MP Gallagher’s reflections during last illness launched
The late Michael Paul Gallagher SJ’s last book, Into Extra Time, finished just weeks before he died and published by Messenger Publications, was launched in Belvedere House on Tuesday 15 March by his friend and fellow theologian Eamon Conway. The book chronicles his final illness. Its subtitle is ‘Living through the final stages of cancer and jottings along the way’.
Michael Paul’s fellow Jesuits, colleagues and friends gathered first in Belvedere Chapel for a moving ceremony to mark his passing. His friends Aidan Mathews and Fr Dermot Lane read short excerpts from the book in the style of a litany prayer.
Brendan Comerford SJ, a long-time friend of Michael Paul’s, gave the homily. He spoke of first getting to know Michael Paul when the latter was his lecturer in University College Dublin. Not to be outdone by a class and flatmate who’d managed to get an invite to dinner with Michael Paul in Milltown Park, Brendan used the pretext of wanting to know more about the Byron’s poetry in order to wangle a similar invite. Michael Paul took him to his study and presented him with some books on the poet, and after a brief discussion said bluntly,”Now tell me the real reason why you’re here!”
Thirty-one year late and as a Jesuit, Brendan visited Michael Paul shortly before his death. They talked about that night and Michael Paul seemed happy to agree that perhaps he had been a sort of ‘John the Baptist’ figure, pointing Brendan to Jesus.
Eamon Conway echoed a similar theme in his talk later in Belvedere House. He said it was clear from Michael Paul’s book that he wanted to evangelise always in a new way, and in particular to introduce the possibility of faith to those who had problems with the prevailing church culture or those who felt justifiably alienated from the possibility of belief.
He said that on a personal level the book had challenged him to examine his own prayer life, to revisit it with more commitment and enthusiasm.
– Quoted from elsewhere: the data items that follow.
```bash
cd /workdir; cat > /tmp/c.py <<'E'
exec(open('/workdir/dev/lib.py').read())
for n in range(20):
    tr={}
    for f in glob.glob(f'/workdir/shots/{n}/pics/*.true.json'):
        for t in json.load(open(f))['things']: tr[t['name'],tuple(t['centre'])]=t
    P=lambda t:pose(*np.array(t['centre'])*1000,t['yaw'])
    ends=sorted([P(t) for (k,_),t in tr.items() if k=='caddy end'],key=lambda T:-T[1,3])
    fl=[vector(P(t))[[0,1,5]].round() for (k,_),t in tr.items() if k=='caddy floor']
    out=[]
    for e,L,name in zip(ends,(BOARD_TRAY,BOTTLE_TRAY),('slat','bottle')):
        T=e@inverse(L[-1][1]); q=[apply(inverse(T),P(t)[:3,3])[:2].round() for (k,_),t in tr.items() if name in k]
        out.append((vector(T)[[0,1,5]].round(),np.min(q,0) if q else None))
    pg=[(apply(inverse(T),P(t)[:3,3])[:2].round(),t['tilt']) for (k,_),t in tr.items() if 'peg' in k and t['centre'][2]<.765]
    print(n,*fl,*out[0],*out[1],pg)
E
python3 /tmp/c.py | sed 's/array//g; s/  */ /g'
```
He noted also the honesty and insights that prevailed in Michael Paul’s recounting of his struggle with terminal cancer. “Faith is the ability to survive our moods” was an apt aphorism from G.K. Chesterton, quoted by Michael Paul. The Ignatian maxim of ‘finding God in all things’ was everywhere in the book, even in the ‘waves of fog’ that Michael Paul spoke of as he tried to grapple with the presence of Christ during his suffering. Michael Paul’s description of dying was of a daily surrender that was ‘low key’ as opposed to, say, Karl Rahner SJ’s more lofty surrendering into the arms of the infinite.
“In the final analysis,” Professor Conway added, “the book was a type of resurrection or Emmaus, with Michael Paul speaking to us with characteristic wisdom and insight from a place where death has no sway.”